Так называемая шляпа-боливар[29] закрывала его верхнюю часть лица широкими полями. Несмотря на то, что он старался скрыть свое лицо, я без труда узнал в нем своего старого друга, месье Максимилиана Хеллера.
Я благодарил провидение, которое дало мне еще один шанс встретиться с ним. В течение нескольких недель я скрупулезно искал его и путешествовал по некоторым районам Парижа, в надежде найти старого знакомого.
Позднее вы поймете, какие причины побудили меня как можно быстрее восстановить связь с философом.
В длинных пальцах он держал пыльную книгу и, казалось, внимательно ее рассматривал. Меня Хеллер не видел, и, чтобы заставить его поднять голову, мне пришлось хлопнуть его по плечу. Мое появление не вызвало у Максимилиана ни удивления, ни замешательства.
Он положил книгу на полку и пожал мою руку.
– По правде говоря, доктор, – сказал он мне, – я рад видеть, что вы узнаете своих старых друзей.
– А мне, – в ответ произнес я, улыбаясь, – кажется, что вы стали забывать меня.
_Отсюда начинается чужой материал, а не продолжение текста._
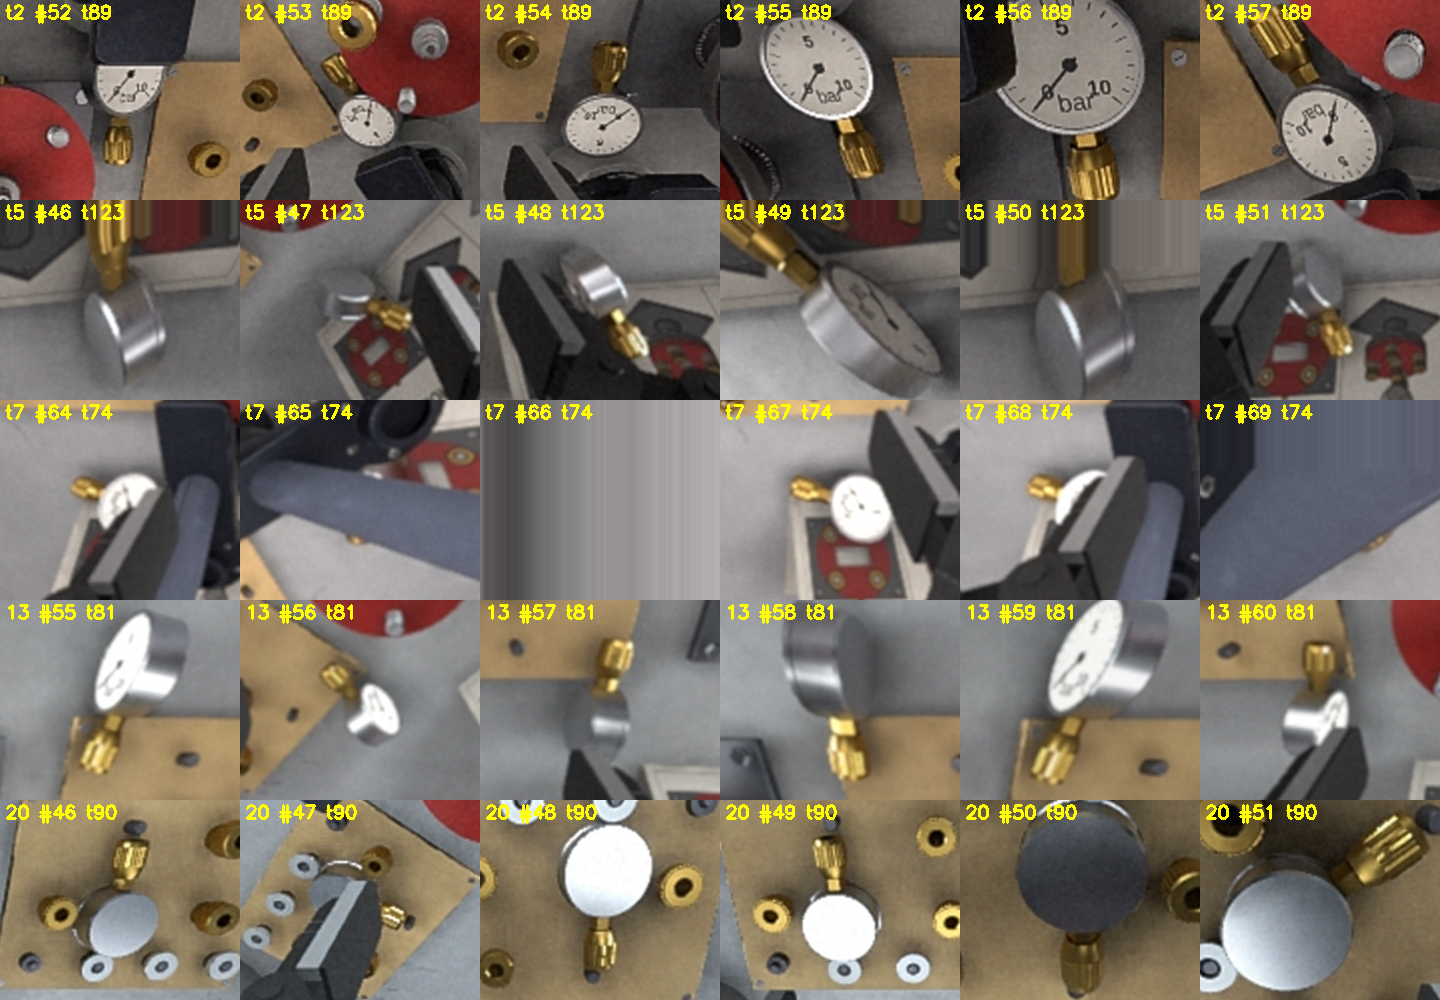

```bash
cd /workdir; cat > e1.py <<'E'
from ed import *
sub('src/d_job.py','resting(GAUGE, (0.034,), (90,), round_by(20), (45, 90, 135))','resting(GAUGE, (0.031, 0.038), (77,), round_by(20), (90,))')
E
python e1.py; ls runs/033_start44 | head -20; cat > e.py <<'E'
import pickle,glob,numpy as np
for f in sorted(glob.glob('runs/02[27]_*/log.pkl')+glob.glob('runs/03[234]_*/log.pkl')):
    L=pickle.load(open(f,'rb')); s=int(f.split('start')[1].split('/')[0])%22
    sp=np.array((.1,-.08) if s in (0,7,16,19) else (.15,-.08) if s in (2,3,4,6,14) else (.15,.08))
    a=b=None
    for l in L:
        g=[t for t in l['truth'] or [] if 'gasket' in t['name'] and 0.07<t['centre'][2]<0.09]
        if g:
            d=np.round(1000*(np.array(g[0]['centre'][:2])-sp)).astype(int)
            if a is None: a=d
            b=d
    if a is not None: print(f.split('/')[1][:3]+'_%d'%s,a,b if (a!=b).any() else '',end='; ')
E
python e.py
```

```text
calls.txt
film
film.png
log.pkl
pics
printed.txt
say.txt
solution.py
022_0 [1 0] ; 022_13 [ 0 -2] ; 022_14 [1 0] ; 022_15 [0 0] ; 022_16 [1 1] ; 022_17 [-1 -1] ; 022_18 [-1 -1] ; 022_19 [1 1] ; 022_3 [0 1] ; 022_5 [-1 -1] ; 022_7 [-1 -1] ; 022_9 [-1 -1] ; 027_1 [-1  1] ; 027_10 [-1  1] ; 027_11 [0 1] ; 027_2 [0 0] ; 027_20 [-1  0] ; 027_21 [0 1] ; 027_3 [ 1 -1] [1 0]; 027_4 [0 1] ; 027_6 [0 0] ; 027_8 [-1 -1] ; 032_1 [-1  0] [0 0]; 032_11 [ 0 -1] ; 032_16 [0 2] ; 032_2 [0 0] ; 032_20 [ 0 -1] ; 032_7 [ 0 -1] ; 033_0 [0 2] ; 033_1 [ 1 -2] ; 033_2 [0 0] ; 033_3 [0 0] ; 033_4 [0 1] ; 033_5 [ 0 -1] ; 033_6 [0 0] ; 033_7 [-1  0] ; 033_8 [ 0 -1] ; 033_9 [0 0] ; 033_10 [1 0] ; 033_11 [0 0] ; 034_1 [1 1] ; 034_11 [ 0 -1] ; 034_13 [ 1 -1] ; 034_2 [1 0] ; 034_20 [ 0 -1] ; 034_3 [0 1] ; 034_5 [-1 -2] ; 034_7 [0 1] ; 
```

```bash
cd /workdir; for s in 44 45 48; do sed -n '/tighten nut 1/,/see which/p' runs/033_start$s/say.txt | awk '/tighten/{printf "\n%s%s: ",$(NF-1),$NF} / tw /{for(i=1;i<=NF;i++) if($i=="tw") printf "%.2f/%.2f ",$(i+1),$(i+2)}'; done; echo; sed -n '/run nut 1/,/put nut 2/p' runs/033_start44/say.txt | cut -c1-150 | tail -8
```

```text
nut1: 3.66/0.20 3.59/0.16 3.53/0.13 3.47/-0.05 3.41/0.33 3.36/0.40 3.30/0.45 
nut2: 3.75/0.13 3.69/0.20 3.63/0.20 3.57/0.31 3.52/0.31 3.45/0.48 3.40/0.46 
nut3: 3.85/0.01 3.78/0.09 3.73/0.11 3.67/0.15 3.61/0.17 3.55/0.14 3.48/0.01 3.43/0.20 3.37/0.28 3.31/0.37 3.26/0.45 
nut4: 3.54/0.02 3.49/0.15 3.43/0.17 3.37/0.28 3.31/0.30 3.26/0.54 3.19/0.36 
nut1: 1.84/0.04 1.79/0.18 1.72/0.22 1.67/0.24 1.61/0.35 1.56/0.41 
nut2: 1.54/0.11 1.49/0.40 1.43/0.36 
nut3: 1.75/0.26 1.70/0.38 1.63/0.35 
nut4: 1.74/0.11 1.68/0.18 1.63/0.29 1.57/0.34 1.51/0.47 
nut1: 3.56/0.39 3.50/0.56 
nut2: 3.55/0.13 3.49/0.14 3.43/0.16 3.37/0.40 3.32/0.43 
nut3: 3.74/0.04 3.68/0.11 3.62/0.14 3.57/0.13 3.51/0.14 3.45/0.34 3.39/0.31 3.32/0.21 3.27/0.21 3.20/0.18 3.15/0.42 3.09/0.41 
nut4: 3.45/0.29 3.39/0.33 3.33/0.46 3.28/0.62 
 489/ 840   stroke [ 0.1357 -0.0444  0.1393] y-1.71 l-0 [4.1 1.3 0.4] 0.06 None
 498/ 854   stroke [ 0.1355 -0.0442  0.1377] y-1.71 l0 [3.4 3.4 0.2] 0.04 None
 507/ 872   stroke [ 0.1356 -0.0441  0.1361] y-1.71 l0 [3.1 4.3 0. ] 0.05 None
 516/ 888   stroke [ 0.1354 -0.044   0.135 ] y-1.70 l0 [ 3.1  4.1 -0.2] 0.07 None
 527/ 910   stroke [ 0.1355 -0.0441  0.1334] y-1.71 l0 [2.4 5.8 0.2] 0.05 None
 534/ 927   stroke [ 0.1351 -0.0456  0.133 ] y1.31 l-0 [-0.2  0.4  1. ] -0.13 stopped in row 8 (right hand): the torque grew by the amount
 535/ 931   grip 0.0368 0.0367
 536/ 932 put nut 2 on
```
– Простите, – быстро сказал он, – я был поглощен своими исследованиями.
– Без сомнения, философскими исследованиями?
– Нет, нет, – ответил Максимилиан, как будто хотел вычеркнуть из своей памяти злосчастные воспоминания, – я оставил философию. Теперь я занят историей!
– Действительно?
– Да, я проделал большую работу, исследуя исторические памятники Франции.
– Наверное, вам приходится много путешествовать?
– Вы знаете, как мало мне нужно. У меня нет души путешественника. Единственная экскурсия, которую я когда-либо совершал с удовольствием, это та, для которой Ксавье де Местр[30] проложил такой очаровательный маршрут.
– Тем не менее, мне кажется, что если вы ограничиваетесь путешествием только по стенам своей комнаты, вам не следует часто сталкиваться на пути с точками зрения, которые могут вдохновить вас в той работе, которой вы занимаетесь.
– Я консультируюсь с теми, кто был достаточно любезен, чтобы путешествовать самому и облегчить мои исследования. Я изучаю их книги.
– Вы ошибаетесь, мой дорогой друг, – сказал я своим строгим тоном врача, – вы ошибаетесь, зарывшись в унылом убежище. Я могу вам сказать, что воздух Парижа вам не поможет. Вам следует поехать и провести несколько месяцев в деревне, у моря, на севере или на юге, это не имеет значения... Нет лучшего отдыха, чем путешествие, и вам нужно отвлечься. Я не забыл, насколько полезной была ваша экспедиция в Бретань несколько месяцев назад для вашего морального и физического благополучия, какой бы опасной она ни была.